Сажусь, и солнце ударяет мне в лицо. Скатерть под руками живая и теплая, косой снег кружевной сверкающей занавеской пролетает за окном. И на белом фоне стола мое красное блаженство: бутерброд с икрой! Недостающие до пола ноги скрючены от ожидания наслаждения. Напряженная тишина и полное счастье — Я СЛИЗЫВАЮ ПЕРВУЮ ИКРИНКУ!..

Все остановилось… Маятник замер… Снег перестал кружиться… Солнце перестало греть… Снегирь застыл в клетке… Ужасная мысль сковала меня, и я не дышу и не давлю языком икринку, я не радуюсь тому, что сижу на мамином месте в столовой.

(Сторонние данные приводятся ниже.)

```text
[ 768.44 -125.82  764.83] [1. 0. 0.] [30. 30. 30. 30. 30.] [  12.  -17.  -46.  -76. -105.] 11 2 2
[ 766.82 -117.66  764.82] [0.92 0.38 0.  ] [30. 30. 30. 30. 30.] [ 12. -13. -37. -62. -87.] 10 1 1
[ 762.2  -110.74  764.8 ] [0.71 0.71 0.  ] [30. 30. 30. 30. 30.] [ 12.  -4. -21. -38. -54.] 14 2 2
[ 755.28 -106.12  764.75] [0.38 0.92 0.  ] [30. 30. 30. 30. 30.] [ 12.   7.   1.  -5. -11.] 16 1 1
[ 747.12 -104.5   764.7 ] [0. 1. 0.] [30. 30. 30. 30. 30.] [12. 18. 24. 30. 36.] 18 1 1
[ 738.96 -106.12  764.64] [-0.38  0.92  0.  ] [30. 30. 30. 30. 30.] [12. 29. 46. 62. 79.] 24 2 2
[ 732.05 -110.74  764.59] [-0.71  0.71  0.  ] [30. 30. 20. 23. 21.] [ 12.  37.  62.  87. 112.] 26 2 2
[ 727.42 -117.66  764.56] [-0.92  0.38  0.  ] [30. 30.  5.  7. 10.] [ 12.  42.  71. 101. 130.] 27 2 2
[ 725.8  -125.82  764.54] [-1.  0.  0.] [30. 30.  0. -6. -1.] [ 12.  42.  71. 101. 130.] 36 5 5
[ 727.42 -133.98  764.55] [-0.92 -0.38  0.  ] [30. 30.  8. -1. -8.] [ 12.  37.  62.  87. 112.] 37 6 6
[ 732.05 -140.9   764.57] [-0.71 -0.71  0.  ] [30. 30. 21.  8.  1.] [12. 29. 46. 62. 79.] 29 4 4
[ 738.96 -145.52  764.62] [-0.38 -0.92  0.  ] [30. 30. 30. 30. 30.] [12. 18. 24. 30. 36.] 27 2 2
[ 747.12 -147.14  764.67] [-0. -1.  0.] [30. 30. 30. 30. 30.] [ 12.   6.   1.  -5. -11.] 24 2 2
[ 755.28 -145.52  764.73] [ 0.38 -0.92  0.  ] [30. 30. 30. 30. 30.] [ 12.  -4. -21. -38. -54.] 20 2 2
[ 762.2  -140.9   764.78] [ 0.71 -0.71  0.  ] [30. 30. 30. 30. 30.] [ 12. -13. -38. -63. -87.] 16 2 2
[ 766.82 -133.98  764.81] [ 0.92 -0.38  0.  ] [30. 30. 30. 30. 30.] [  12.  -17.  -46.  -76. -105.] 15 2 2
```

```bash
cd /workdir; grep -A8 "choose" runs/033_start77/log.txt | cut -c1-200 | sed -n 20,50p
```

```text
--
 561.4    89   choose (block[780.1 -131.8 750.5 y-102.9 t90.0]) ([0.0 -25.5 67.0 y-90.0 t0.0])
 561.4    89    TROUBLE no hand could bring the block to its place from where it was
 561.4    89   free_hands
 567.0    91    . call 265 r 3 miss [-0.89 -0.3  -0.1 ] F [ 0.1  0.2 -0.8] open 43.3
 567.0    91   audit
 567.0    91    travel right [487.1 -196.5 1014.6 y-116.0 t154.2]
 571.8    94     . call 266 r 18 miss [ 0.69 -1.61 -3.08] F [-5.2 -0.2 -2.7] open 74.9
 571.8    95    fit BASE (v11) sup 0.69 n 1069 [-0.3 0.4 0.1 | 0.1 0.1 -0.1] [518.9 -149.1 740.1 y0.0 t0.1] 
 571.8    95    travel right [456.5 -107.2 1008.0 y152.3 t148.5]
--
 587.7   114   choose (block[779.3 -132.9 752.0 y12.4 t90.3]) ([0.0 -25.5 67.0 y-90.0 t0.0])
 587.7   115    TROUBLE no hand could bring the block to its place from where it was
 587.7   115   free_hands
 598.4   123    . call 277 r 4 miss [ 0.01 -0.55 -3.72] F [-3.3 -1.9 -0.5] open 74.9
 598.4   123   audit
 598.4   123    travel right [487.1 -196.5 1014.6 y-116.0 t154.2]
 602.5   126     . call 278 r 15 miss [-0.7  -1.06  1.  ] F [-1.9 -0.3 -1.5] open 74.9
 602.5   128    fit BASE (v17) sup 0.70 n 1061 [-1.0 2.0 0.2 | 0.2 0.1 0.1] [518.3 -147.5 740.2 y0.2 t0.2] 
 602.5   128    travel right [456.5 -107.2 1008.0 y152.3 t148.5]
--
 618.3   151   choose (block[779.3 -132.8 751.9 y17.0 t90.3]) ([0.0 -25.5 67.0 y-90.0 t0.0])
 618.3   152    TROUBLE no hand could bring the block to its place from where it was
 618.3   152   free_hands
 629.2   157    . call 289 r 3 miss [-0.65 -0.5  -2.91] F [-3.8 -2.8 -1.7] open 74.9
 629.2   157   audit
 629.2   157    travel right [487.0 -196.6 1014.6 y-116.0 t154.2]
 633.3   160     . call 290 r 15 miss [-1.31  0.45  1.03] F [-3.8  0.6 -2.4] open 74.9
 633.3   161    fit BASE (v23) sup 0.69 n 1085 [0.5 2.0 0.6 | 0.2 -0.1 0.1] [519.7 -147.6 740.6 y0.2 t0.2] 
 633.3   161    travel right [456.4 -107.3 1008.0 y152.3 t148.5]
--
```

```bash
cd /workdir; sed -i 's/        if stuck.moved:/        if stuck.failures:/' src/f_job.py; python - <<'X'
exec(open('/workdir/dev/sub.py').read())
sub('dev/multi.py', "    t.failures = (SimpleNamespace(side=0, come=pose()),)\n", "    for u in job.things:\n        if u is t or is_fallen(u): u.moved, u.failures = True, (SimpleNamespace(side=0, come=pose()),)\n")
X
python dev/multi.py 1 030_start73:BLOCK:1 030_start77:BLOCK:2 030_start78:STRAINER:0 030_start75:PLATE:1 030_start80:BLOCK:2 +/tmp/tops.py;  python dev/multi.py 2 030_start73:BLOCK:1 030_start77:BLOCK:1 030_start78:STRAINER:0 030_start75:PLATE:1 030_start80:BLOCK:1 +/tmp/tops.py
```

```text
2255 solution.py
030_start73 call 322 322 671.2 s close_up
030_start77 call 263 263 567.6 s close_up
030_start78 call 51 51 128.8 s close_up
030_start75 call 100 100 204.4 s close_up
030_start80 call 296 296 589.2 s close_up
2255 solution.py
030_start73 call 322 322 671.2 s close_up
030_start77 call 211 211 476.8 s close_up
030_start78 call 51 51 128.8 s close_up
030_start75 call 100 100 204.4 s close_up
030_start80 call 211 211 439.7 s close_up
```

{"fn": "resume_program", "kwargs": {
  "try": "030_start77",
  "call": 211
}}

Теплый стол превратился в голубоватую снежную пустыню, не имеющую никакого отношения к нашему дому и к нашей семье. Мне холодно, мне ужасно! Я вдруг поняла, что умру и меня не будет… Сколько я просидела одна в обледенелой столовой, съела ли я икру и что было потом, я уже не помню. Знаю только, что этот холод, этот ужас, эта скованность мучили меня долго — и я не могла, не смела никому про это рассказать.

Днем страха не существовало. Но вечером, когда няня, раздев меня и рассказав что-нибудь интересное, уходила, и мама, подоткнув под все углы одеяло и поцеловав меня, тоже уходила, и все было так хорошо — «ОНО» начинало тихо шевелиться во мне.

В детской было не страшно и не темно: свет проникал с улицы от фонаря через окно и из-под двери, которая вела в столовую, и лампадка мерцала маленькой звездочкой, и печка дышала жаром, и я почти засыпала. Все было так покойно и уютно. Но недолго, потому что я знала, что «ОНО» придет — это холодное, неподвижное, бесконечное и конечное, которое называлось: «я умру, и меня не будет». Эта мысль измучивала и отравляла меня. Не было сил преодолеть самой и не было смелости рассказать об этом старшим. После нянькиной «казенки» в моей детской жизни появилась вторая тайна…

Мука эта вошла в привычку, и страх постепенно переставал уже охватывать меня своим леденящим холодом. И вот настал вечер, когда я сама себе ответила на этот ужасный вопрос. Я сказала себе: «Ну и что? Тут нет ничего страшного, все это обыкновенно», — легла носом в подушку и уснула.

Я сама, одна, преодолела свой страх и ужас перед небытием.

ВРАНЬЕ И ВЫДУМЫВАНИЕ

На улице снег и солнце. Гора на красном дворе словно сделана из сахара, а политый водой и застывший скат ее, как стеклянный. А когда лезешь на гору, снег так и хрустит, так и поет под ногами.

Мы вдоволь нагулялись с фрейлейн Аделиной. Сегодня нам разрешили взять Нинины шведские санки, а не мои на высоких полозьях с ватным красным сиденьем, обшитым помпончиками. Уж как они мне надоели, эти дурацкие санки с помпончиками, и неужели никто не понимает, что с них можно упасть даже на ровном месте, а уж с ледяной-то горы совсем нельзя на них кататься! А на Нининых шведских мы садились вдвоем с Аделиной: я спереди, а она сзади. Мои ноги на передке санок, ее на полозьях. Веревка в ее руках. Толчок — ррраз — только снежные искры летят, и мы уже внизу, на раскате. Мы много раз лазили вверх по сахарным ступеням на гору, и много раз скатывались вниз, и совсем не падали.